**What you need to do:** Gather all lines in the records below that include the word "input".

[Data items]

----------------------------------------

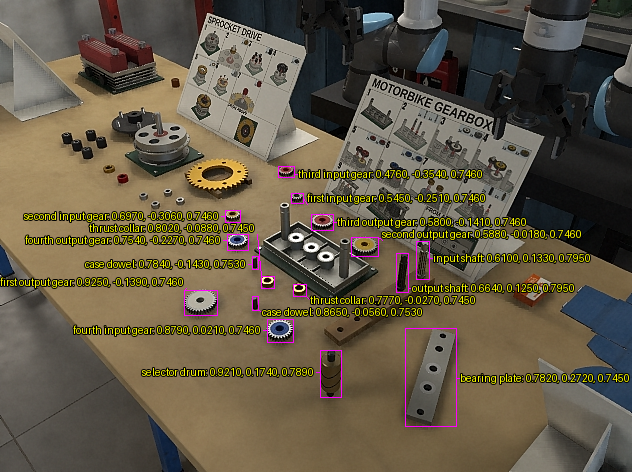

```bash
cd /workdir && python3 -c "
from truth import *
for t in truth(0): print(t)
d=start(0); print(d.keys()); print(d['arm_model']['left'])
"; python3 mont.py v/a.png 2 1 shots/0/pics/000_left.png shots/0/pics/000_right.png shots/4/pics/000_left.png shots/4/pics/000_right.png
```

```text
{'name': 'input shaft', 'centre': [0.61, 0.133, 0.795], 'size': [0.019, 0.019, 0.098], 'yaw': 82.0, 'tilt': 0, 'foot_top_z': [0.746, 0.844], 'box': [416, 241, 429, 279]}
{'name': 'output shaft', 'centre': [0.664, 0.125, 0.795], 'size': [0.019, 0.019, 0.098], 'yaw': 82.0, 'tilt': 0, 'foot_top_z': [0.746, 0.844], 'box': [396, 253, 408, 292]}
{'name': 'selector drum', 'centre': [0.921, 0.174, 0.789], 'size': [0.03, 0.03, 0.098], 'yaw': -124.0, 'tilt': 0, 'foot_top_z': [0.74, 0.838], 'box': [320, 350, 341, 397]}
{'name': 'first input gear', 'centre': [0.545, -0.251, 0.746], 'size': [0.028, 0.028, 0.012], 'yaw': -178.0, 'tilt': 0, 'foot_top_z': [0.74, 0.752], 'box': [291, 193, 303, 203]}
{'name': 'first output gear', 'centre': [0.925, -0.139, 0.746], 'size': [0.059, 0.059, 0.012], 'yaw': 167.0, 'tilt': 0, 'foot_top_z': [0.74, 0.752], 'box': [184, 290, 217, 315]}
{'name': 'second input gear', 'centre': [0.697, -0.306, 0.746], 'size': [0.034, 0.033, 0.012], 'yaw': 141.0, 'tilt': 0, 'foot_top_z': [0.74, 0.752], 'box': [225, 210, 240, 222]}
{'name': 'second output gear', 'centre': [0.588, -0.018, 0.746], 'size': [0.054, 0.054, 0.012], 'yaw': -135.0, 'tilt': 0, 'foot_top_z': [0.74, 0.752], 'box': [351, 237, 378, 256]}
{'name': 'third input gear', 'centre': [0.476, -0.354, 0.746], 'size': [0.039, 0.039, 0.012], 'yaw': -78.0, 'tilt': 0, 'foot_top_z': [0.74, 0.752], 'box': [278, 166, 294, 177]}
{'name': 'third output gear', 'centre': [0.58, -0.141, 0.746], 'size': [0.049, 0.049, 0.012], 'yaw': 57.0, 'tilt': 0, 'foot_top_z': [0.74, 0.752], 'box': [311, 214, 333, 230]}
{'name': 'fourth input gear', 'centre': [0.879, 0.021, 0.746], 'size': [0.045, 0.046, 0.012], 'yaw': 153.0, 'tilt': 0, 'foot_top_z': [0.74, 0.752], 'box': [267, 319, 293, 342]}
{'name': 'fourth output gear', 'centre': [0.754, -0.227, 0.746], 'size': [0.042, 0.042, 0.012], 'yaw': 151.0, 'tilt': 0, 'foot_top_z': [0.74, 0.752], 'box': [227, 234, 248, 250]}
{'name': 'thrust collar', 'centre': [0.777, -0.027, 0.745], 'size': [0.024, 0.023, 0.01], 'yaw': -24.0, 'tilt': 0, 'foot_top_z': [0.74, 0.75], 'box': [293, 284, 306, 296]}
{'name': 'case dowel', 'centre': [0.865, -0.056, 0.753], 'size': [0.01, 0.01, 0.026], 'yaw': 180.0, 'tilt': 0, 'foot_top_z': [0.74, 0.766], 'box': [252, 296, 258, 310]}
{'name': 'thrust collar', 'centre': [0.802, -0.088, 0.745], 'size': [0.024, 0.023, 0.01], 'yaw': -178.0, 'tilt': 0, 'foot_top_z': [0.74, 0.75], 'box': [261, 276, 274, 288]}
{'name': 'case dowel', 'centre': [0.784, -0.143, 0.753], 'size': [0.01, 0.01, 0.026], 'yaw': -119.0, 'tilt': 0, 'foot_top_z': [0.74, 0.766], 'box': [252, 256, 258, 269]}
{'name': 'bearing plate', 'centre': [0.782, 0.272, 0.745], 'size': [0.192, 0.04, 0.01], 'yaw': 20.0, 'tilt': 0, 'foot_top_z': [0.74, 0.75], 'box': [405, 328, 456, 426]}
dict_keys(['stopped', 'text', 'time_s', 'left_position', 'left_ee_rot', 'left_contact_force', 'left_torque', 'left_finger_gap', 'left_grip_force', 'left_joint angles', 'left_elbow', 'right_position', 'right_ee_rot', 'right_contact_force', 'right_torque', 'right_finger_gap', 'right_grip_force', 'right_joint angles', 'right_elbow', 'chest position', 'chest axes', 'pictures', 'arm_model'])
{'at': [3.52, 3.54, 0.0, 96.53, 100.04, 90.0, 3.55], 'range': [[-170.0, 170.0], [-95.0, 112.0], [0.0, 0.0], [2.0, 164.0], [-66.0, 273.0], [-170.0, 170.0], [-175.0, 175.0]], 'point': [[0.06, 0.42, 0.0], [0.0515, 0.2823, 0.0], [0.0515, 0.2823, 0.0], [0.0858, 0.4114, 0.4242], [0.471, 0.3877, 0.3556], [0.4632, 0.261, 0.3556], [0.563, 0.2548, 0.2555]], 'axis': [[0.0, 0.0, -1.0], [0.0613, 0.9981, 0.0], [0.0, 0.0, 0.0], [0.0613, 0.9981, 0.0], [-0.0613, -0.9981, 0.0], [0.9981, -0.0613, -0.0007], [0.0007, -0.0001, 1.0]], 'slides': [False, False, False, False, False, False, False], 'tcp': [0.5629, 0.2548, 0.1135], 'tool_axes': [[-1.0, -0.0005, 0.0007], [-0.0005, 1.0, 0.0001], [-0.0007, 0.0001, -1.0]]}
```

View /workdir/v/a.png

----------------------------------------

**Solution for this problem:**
{'name': 'input shaft', 'centre': [0.61, 0.133, 0.795], 'size': [0.019, 0.019, 0.098], 'yaw': 82.0, 'tilt': 0, 'foot_top_z': [0.746, 0.844], 'box': [416, 241, 429, 279]}
{'name': 'first input gear', 'centre': [0.545, -0.251, 0.746], 'size': [0.028, 0.028, 0.012], 'yaw': -178.0, 'tilt': 0, 'foot_top_z': [0.74, 0.752], 'box': [291, 193, 303, 203]}
{'name': 'second input gear', 'centre': [0.697, -0.306, 0.746], 'size': [0.034, 0.033, 0.012], 'yaw': 141.0, 'tilt': 0, 'foot_top_z': [0.74, 0.752], 'box': [225, 210, 240, 222]}
{'name': 'third input gear', 'centre': [0.476, -0.354, 0.746], 'size': [0.039, 0.039, 0.012], 'yaw': -78.0, 'tilt': 0, 'foot_top_z': [0.74, 0.752], 'box': [278, 166, 294, 177]}
{'name': 'fourth input gear', 'centre': [0.879, 0.021, 0.746], 'size': [0.045, 0.046, 0.012], 'yaw': 153.0, 'tilt': 0, 'foot_top_z': [0.74, 0.752], 'box': [267, 319, 293, 342]}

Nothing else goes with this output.